INFORMASINASIONAL.COM*
HUJAN deras yang mengguyur Desa Kwala Gebang kecamatan Gebang, selama ini kerap jadi mimpi buruk bagi sebagian besar warganya. Atap bocor, dinding rapuh, lantai tanah becek, begitulah potret nyata kehidupan puluhan keluarga di desa itu. Namun, Rabu (24/9/2025) siang, wajah mereka mendadak berbinar. Satu demi satu kunci rumah baru diserahkan. Sebanyak 51 unit Rumah Tidak Layak Huni (RTLH) resmi direhab dan diluncurkan oleh Bupati Langkat H Syah Afandin SH.

Momen itu bukan sekadar seremonial potong pita. Dimata warga, inilah jawaban atas doa panjang yang nyaris kehilangan harapan. Dipanggung yang sederhana, Syah Afandin berdiri, suaranya tegas menembus riuh tepuk tangan.
“Renovasi ini bukan hanya soal dinding dan atap. Ini soal martabat manusia. Rumah layak adalah hak rakyat, bukan hadiah,” kata Afandin.
Meski penuh sorak gembira, angka itu sesungguhnya masih setetes dilautan masalah. Data Pemkab Langkat menyebut, terdapat 18.806 unit RTLH tersebar diberbagai desa. Dengan target 1.000 rumah per tahun, butuh hampir dua dekade untuk menuntaskan. Sementara setiap tahun, rumah-rumah rapuh itu terus bertambah.
“Ya memang belum sebanding, tapi pemerintah wajib hadir. Sedikit demi sedikit kita kejar ketertinggalan ini,” kata Syah Afandin lagi.

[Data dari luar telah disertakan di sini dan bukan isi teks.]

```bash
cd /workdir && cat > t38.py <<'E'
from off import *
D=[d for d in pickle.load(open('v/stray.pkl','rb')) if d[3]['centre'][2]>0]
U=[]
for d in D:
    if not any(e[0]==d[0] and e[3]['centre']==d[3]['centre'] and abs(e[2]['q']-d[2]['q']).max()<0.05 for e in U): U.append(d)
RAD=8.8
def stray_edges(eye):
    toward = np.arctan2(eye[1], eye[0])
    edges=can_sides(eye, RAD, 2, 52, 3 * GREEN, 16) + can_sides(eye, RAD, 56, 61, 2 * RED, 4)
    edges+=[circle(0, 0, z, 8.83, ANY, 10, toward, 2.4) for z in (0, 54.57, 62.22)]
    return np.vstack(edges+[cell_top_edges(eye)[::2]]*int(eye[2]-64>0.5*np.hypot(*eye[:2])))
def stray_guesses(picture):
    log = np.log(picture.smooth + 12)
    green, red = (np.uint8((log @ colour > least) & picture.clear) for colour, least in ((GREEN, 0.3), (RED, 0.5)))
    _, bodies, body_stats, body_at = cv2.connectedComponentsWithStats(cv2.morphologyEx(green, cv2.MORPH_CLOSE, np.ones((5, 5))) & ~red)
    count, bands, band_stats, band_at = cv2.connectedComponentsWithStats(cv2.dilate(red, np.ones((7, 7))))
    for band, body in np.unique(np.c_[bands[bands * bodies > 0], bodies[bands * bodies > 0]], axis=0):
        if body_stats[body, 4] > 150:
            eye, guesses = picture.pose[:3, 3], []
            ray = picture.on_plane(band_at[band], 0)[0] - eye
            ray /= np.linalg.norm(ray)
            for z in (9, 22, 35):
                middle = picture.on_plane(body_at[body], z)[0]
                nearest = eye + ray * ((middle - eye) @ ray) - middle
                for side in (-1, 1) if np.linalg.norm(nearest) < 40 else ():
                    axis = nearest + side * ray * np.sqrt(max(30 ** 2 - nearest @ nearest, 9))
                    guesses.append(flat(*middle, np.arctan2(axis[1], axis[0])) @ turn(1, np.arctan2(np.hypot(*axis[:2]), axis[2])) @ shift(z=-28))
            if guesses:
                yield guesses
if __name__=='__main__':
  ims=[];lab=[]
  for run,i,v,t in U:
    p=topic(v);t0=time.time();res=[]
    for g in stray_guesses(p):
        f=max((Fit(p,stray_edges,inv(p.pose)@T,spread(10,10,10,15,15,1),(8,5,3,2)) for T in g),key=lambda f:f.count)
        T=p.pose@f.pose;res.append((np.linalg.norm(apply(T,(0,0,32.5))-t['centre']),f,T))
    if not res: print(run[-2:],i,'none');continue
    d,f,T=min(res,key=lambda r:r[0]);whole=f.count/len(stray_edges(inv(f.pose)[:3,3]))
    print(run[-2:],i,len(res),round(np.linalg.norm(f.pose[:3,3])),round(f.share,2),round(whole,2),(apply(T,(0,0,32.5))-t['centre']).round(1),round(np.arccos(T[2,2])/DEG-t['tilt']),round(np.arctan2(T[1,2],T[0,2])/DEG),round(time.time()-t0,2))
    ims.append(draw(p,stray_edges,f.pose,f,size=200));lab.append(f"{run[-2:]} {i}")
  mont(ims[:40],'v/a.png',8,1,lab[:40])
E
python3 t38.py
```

Kalimat itu terdengar seperti janji, tetapi sekaligus pengakuan bahwa pekerjaan rumah Langkat masih menumpuk.
Langkah Pemkab Langkat sejalan dengan program nasional Presiden Prabowo Subianto, membangun tiga juta rumah bagi rakyat. Retorika itu tak hanya bicara perumahan, melainkan soal hak asasi manusia dibidang papan. “Visi besar Presiden harus kita dukung dengan aksi nyata didaerah,” kata Afandin, seolah menyamakan langkah kecil Langkat dengan strategi nasional yang digadang-gadang. Jangan ada lagi RTLH didesa terpencil, hal ini diharapkan benar-benar menjadi bagian dari visi besar.
Dihadapan warga, Afandin mengajak semua pihak ikut terlibat. CSR perusahaan, Baznas, lembaga keagamaan, hingga masyarakat sendiri. “Pemerintah tidak bisa bekerja sendiri. Kita butuh gotong royong,” katanya.
Ajakan kolaborasi ini terdengar mulia. Tetapi, selama ini kontribusi sektor swasta di Langkat kerap minim dan setengah hati. Banyak perusahaan besar beroperasi, namun dampaknya kedesa-desa miskin belum terasa signifikan. Jika tanpa mekanisme kontrol yang ketat, kata “kolaborasi” bisa berakhir sebagai jargon kosong.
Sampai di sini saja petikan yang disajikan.